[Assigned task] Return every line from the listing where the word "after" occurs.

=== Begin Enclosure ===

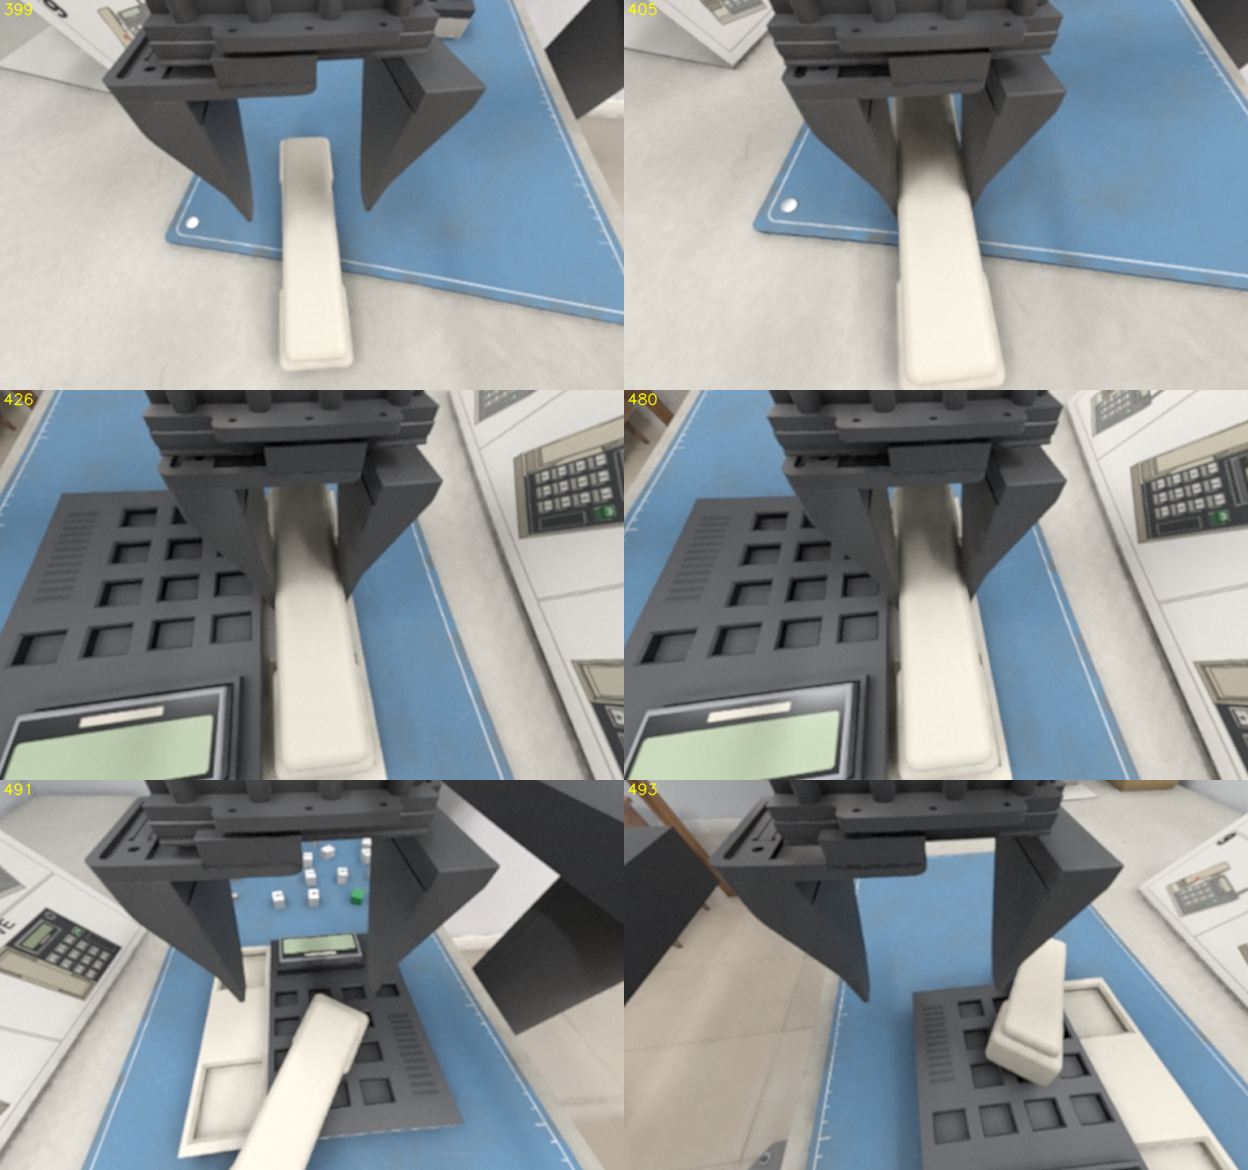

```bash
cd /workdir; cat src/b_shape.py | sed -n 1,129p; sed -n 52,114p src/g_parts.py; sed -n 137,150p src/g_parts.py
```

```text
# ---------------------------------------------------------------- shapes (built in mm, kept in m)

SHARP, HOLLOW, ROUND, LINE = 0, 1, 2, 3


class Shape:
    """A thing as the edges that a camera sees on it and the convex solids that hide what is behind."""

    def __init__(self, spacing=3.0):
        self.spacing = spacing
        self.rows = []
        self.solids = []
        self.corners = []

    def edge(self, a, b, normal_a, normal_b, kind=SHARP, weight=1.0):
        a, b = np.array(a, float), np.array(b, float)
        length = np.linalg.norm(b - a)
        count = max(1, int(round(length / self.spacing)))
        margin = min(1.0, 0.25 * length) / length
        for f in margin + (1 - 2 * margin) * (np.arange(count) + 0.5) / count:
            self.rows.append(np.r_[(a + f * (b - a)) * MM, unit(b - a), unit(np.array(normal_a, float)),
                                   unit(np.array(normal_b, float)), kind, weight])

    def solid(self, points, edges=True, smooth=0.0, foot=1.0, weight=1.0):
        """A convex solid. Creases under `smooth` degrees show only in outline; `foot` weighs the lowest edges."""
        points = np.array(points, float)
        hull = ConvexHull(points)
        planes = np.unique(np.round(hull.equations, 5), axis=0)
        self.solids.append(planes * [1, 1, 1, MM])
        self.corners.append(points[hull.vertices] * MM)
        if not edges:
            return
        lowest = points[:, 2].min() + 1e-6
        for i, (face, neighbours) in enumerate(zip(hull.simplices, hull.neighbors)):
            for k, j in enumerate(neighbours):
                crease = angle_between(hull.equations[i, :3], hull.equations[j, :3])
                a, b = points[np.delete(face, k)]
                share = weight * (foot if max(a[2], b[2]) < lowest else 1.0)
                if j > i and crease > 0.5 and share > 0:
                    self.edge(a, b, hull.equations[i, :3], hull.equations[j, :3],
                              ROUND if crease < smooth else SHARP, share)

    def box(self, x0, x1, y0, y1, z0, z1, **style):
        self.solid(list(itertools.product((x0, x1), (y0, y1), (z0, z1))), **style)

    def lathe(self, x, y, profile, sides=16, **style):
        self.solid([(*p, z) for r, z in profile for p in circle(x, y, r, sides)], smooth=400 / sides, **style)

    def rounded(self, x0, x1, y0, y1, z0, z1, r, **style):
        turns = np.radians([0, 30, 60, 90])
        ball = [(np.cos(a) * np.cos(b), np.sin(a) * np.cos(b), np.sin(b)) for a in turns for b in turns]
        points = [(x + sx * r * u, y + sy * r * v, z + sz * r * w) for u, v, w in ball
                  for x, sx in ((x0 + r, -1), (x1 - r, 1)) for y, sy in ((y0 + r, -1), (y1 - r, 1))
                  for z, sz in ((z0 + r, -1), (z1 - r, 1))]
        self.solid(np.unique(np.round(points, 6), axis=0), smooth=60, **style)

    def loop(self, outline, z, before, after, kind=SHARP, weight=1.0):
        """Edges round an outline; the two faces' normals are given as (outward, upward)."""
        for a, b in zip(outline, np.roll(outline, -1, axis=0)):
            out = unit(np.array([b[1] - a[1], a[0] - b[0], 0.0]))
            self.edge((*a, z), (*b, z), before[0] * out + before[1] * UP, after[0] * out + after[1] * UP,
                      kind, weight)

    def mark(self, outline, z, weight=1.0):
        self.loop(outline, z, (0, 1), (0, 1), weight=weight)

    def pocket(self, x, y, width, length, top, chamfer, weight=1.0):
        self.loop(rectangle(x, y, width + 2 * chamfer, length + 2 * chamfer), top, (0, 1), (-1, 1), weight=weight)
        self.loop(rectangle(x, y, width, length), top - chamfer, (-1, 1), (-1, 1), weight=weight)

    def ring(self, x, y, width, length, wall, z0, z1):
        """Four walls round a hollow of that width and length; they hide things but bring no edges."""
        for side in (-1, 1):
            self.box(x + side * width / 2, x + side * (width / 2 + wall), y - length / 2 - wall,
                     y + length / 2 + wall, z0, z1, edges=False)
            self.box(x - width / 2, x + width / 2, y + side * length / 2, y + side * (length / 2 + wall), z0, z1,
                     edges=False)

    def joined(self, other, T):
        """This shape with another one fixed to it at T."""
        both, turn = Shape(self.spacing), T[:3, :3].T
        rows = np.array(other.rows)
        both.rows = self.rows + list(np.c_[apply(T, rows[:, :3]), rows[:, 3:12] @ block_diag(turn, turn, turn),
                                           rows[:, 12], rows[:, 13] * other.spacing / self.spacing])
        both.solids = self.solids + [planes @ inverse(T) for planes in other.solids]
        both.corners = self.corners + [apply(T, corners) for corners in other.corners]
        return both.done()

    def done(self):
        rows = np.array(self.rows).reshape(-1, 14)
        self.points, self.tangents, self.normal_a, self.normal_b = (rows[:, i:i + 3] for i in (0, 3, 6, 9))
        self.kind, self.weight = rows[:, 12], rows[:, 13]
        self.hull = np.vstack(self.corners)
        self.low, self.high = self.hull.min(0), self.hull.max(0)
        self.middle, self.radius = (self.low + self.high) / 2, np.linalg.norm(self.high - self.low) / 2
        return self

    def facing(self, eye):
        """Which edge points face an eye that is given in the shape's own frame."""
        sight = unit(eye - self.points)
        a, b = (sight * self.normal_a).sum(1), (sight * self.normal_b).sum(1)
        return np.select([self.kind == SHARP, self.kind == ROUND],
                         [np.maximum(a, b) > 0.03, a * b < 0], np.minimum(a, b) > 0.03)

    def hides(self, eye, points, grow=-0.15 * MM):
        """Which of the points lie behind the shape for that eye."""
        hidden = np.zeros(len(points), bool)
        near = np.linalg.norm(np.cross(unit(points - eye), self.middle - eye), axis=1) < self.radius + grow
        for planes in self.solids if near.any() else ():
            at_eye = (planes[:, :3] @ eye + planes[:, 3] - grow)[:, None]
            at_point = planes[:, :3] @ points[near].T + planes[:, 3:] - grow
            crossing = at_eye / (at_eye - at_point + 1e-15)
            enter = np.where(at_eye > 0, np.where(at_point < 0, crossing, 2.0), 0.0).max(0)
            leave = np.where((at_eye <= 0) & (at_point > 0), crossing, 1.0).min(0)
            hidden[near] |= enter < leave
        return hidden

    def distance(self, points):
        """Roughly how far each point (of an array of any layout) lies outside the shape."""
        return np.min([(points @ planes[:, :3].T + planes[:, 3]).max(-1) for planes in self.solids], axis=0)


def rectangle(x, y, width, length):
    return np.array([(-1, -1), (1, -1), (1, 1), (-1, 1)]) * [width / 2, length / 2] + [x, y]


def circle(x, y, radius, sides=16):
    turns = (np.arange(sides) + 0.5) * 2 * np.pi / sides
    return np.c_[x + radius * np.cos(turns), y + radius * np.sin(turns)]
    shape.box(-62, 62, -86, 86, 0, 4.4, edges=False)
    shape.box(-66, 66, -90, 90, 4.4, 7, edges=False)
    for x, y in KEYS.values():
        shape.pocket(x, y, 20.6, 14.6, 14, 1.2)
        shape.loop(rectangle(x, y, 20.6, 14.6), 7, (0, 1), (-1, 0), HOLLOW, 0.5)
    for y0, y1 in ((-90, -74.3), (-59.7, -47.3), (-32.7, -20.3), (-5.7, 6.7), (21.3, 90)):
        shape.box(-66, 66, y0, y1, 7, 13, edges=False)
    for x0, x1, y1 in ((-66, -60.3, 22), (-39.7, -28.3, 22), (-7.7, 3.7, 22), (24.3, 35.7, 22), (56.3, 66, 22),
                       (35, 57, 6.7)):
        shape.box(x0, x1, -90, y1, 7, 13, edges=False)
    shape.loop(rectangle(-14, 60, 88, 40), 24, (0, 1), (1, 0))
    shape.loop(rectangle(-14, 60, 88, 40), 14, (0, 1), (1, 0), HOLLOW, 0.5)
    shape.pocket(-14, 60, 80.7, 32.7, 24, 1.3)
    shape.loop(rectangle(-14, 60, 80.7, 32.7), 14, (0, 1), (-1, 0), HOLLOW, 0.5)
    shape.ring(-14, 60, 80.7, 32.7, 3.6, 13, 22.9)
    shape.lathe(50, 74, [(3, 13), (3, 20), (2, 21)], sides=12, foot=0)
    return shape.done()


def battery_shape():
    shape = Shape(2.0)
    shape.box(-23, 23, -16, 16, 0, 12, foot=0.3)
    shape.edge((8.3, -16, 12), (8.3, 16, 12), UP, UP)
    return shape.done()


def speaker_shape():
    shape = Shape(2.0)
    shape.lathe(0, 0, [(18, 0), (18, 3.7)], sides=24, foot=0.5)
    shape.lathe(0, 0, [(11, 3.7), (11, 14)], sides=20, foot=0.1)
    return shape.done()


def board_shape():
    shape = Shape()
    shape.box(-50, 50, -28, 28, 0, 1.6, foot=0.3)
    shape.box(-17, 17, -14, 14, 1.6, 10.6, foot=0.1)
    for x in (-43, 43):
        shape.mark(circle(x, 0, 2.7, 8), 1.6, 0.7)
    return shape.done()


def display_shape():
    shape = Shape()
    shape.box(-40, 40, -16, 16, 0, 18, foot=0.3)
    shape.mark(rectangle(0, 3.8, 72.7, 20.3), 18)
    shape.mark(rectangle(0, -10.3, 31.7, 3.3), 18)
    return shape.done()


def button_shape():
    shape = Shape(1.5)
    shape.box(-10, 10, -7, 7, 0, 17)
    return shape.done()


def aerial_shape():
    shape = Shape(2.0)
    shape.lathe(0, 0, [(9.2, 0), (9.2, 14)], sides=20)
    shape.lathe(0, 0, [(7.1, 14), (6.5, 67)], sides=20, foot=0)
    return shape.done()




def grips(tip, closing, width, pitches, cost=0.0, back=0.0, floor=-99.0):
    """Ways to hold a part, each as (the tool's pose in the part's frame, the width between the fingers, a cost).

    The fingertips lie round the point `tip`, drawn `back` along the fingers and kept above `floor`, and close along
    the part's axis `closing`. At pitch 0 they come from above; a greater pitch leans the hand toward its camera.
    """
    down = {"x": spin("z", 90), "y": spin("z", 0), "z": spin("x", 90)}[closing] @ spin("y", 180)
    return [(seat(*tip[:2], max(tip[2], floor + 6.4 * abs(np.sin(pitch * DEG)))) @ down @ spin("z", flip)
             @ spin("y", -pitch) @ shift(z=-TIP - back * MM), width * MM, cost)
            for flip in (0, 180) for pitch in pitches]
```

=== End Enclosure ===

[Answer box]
    def loop(self, outline, z, before, after, kind=SHARP, weight=1.0):
            self.edge((*a, z), (*b, z), before[0] * out + before[1] * UP, after[0] * out + after[1] * UP,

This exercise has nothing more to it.